Taiwan welcomes planned visit by French senators in October

22-Sep-2021 Intellasia | South China Morning Post | 7:07 AM Print This Post

Taiwan has welcomed a planned visit by French senators next month that is set to go ahead despite opposition from Beijing.

Senator Alain Richard, a former defence minister, is expected to lead a delegation to Taiwan from October 4 to 11. The trip is certain to irk Beijing, which claims the self-governed island as part of its territory and has warned Richard not to engage in official exchanges with Taipei, fearing politicians from other European countries could follow suit.

Richard, head of the French Senate’s Taiwan Friendship Group, plans to make the trip with the group’s vice-presidents, Max Brisson and Andre Vallini, and secretary Olivier Cadic, French media outlet La Lettre A reported on Monday.

Taiwanese foreign ministry spokeswoman Joanne Ou on Tuesday said the government “enthusiastically” welcomed the delegation and that details of the visit were still being worked out.

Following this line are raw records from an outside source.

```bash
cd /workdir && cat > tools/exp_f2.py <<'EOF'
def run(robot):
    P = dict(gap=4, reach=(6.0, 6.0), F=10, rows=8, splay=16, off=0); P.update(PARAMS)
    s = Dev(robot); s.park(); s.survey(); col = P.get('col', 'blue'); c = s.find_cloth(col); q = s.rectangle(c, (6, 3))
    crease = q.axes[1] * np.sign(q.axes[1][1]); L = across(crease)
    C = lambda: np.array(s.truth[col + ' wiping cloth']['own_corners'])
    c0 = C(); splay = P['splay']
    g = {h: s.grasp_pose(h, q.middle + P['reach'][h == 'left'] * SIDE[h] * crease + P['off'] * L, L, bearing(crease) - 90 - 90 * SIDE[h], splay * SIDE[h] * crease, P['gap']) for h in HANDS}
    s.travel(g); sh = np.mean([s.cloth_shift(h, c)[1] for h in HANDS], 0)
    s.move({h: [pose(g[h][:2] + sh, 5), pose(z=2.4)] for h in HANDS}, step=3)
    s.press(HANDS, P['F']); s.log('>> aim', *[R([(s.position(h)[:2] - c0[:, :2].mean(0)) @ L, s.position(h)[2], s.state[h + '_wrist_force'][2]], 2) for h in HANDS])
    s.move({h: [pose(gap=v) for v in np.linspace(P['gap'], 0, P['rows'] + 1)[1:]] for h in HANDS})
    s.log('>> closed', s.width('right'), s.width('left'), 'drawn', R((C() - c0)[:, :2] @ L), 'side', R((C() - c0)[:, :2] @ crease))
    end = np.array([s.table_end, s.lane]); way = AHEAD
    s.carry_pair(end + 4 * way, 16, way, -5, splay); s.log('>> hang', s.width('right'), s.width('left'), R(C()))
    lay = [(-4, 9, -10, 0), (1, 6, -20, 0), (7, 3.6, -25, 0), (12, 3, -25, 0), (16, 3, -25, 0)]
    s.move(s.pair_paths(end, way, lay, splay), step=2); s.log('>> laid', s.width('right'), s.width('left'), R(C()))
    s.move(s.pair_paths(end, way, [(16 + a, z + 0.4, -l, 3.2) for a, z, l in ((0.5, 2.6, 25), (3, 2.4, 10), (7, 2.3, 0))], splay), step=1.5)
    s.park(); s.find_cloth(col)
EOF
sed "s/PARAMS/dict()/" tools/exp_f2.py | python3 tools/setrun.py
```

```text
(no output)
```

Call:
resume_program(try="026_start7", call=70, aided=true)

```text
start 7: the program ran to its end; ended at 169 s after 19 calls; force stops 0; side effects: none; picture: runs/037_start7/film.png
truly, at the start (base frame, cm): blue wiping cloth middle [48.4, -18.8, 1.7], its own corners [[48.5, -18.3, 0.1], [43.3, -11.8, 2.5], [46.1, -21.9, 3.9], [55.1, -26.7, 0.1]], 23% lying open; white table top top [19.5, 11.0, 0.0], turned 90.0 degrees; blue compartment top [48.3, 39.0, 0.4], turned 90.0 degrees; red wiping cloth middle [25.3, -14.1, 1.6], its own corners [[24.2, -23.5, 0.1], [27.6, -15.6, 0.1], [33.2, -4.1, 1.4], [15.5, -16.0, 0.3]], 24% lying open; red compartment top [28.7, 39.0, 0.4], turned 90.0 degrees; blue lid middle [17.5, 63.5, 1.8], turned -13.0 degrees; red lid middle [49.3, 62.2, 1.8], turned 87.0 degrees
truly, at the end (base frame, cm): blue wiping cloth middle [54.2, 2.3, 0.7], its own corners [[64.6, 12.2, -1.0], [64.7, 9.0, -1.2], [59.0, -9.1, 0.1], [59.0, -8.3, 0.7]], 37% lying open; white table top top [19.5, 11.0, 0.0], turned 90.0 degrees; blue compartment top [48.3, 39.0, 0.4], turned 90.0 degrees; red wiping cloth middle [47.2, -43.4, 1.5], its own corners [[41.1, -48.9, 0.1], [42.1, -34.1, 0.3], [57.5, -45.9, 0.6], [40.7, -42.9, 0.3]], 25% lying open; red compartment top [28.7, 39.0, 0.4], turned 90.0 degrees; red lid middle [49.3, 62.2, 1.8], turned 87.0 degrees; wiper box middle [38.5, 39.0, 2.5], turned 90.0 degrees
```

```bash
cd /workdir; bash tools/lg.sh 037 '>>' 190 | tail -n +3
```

Richard told Taiwan’s semi-official Central News Agency in March, when the plan was revealed, that the main purpose of the visit was to see how Taiwan had handled the Covid-19 pandemic and its economic progress. He said they would also discuss France and Taiwan’s regional and global strategy.

Foreign ministry spokeswoman Ou noted that Richard was going ahead with the trip despite opposition from the Chinese ambassador to France.

After the plan emerged in March, envoy Lu Shaye sent a letter to Richard expressing “serious concern” about the trip and asking him not to engage in any official exchanges with the Taiwanese authorities.

Lu said the visit would result in “unnecessary interference” in relations between Beijing and Taipei and that Richard should abide by the one-China principle. Richard was reportedly “very displeased” with the tone of the letter.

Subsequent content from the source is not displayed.